The statement itself then consists of fourteen affirmations and denials that clearly lay out a biblical response to the sexual misinformation that is being actively promoted in our society today. I strongly encourage everyone to read the statement and have it available when their children come home with questions.

God Bless, Rick

 

On Editing Vice & Virtue

As we anticipate our Columbus Day weekend exodus to Turkey Run, I thought it timely to share some thoughts I found in a recent editorial in Touchstone entitled “Editing Vice & Virtue.” The editorial dealt with the current obsession to remove any reference to historical persons who don’t pass the litmus test of political correctness. And, of course, Christopher Columbus is one of them.

“Currently there is a movement in our country to apply principles of social justice to purge the land of the names of those who do not adequately represent modern values… Of course, there is much silliness associated with dissociating oneself from the past. Students at the University of Pennsylvania removed a large portrait of William Shakespeare from the halls of their English Department and replaced it with a photograph of the black feminist poet Audre Lorde… In the South, anything associated with the Civil War seems to be the target for culture warriors on the left. City parks and statues memorializing the war heroes are being renamed and removed at a rapid pace.

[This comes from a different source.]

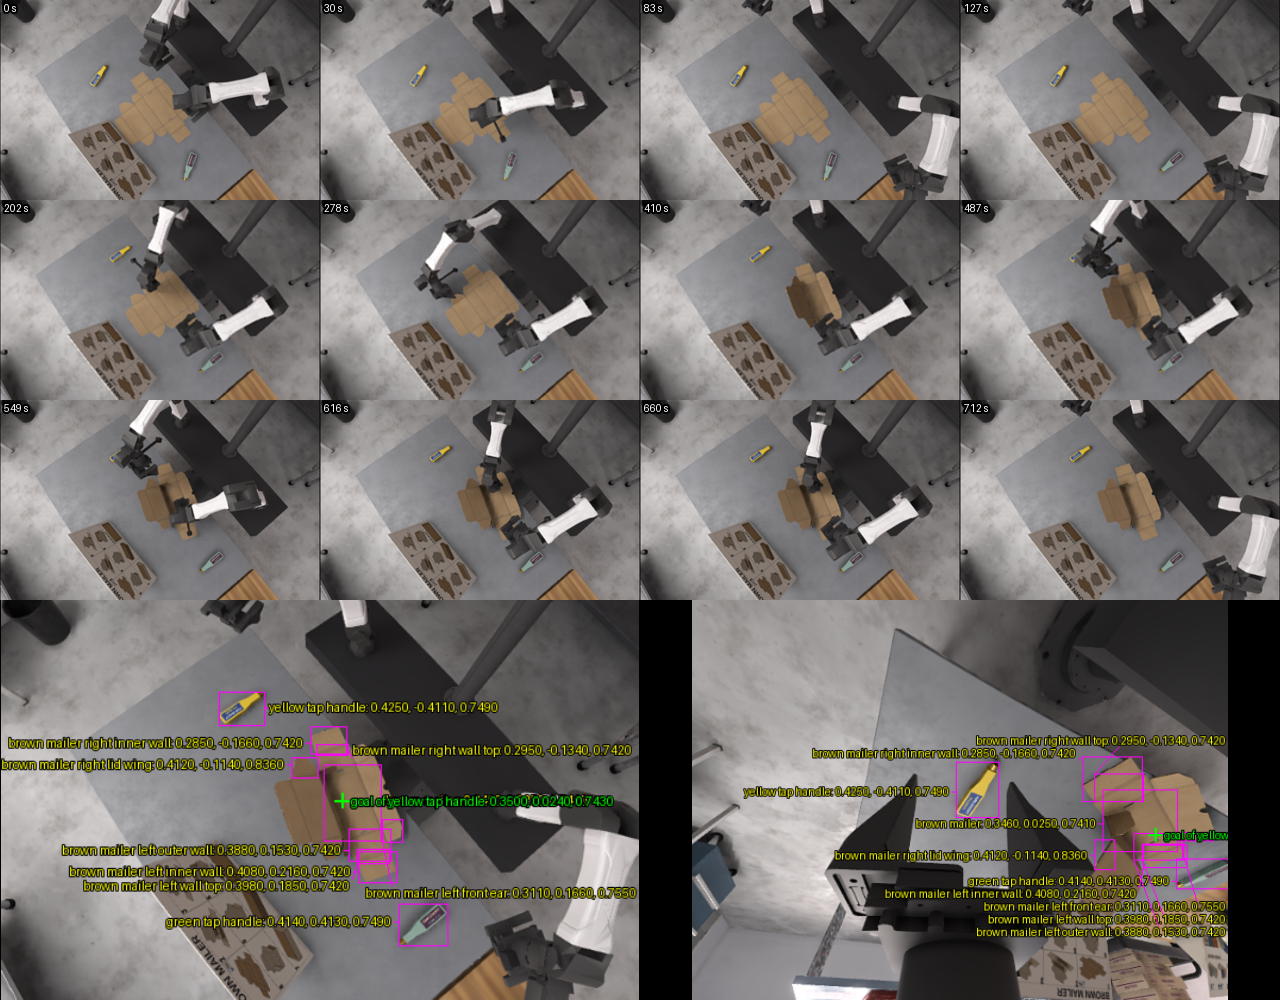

“As Christians, we generally take a somewhat different view of virtue and vice than do those engaged in the renaming movement. We know that all are sinners. Yet we admire those who performed great deeds, in spite of their sins. We see that this is the way God treats his saints.

“Rahab was a prostitute, yet she is honored in the Bible. Moses was a murderer, yet God chose him to lead his people to freedom. King David was an adulterer and murderer, yet he holds highest honors as the poet laureate of the Church… Among the early Christian saints there were many people who acted badly: Peter denied Christ, and Paul persecuted the first Christians (instigated lynchings?)… It is not very often that Christians are named saints and then ‘dethroned’ for their sins, having their statues removed and their names sandblasted off buildings.”

If we don’t repent of our sins and failures, our names may be blotted out of the book of life (Psalm 69:28), but God doesn’t resign us to the dustbin of history if our behavior isn’t perfect. Thankfully His grace covers our sins, our vice is overshadowed by our Savior’s virtue, and He doesn’t deny that we are His beloved sons and daughters.